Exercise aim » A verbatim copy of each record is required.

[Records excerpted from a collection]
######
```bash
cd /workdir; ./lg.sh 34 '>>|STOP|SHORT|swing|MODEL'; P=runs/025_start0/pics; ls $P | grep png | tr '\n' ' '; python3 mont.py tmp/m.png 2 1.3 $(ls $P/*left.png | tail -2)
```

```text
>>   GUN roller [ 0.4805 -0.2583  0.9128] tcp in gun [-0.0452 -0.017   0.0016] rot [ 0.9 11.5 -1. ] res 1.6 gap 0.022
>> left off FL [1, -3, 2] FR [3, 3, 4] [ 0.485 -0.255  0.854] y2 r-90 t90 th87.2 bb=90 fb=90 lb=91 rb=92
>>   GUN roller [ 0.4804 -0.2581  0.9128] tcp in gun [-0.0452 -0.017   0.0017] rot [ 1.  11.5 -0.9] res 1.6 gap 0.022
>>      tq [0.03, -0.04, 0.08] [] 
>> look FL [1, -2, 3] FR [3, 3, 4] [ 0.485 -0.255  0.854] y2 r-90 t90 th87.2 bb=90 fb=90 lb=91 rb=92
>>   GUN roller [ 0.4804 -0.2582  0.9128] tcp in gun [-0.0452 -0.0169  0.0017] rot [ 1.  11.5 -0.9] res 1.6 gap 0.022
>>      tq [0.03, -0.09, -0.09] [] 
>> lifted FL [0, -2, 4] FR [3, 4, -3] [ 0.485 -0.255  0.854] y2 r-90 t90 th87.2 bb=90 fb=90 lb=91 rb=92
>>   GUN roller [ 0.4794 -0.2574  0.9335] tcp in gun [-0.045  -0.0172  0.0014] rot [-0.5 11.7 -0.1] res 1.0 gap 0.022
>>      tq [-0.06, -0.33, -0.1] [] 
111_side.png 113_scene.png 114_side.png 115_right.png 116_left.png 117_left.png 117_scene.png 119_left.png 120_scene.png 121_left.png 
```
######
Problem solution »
```bash
cd /workdir; ./lg.sh 34 '>>|STOP|SHORT|swing|MODEL'; P=runs/025_start0/pics; ls $P | grep png | tr '\n' ' '; python3 mont.py tmp/m.png 2 1.3 $(ls $P/*left.png | tail -2)
```

```text
>>   GUN roller [ 0.4805 -0.2583  0.9128] tcp in gun [-0.0452 -0.017   0.0016] rot [ 0.9 11.5 -1. ] res 1.6 gap 0.022
>> left off FL [1, -3, 2] FR [3, 3, 4] [ 0.485 -0.255  0.854] y2 r-90 t90 th87.2 bb=90 fb=90 lb=91 rb=92
>>   GUN roller [ 0.4804 -0.2581  0.9128] tcp in gun [-0.0452 -0.017   0.0017] rot [ 1.  11.5 -0.9] res 1.6 gap 0.022
>>      tq [0.03, -0.04, 0.08] [] 
>> look FL [1, -2, 3] FR [3, 3, 4] [ 0.485 -0.255  0.854] y2 r-90 t90 th87.2 bb=90 fb=90 lb=91 rb=92
>>   GUN roller [ 0.4804 -0.2582  0.9128] tcp in gun [-0.0452 -0.0169  0.0017] rot [ 1.  11.5 -0.9] res 1.6 gap 0.022
>>      tq [0.03, -0.09, -0.09] [] 
>> lifted FL [0, -2, 4] FR [3, 4, -3] [ 0.485 -0.255  0.854] y2 r-90 t90 th87.2 bb=90 fb=90 lb=91 rb=92
>>   GUN roller [ 0.4794 -0.2574  0.9335] tcp in gun [-0.045  -0.0172  0.0014] rot [-0.5 11.7 -0.1] res 1.0 gap 0.022
>>      tq [-0.06, -0.33, -0.1] [] 
111_side.png 113_scene.png 114_side.png 115_right.png 116_left.png 117_left.png 117_scene.png 119_left.png 120_scene.png 121_left.png 
```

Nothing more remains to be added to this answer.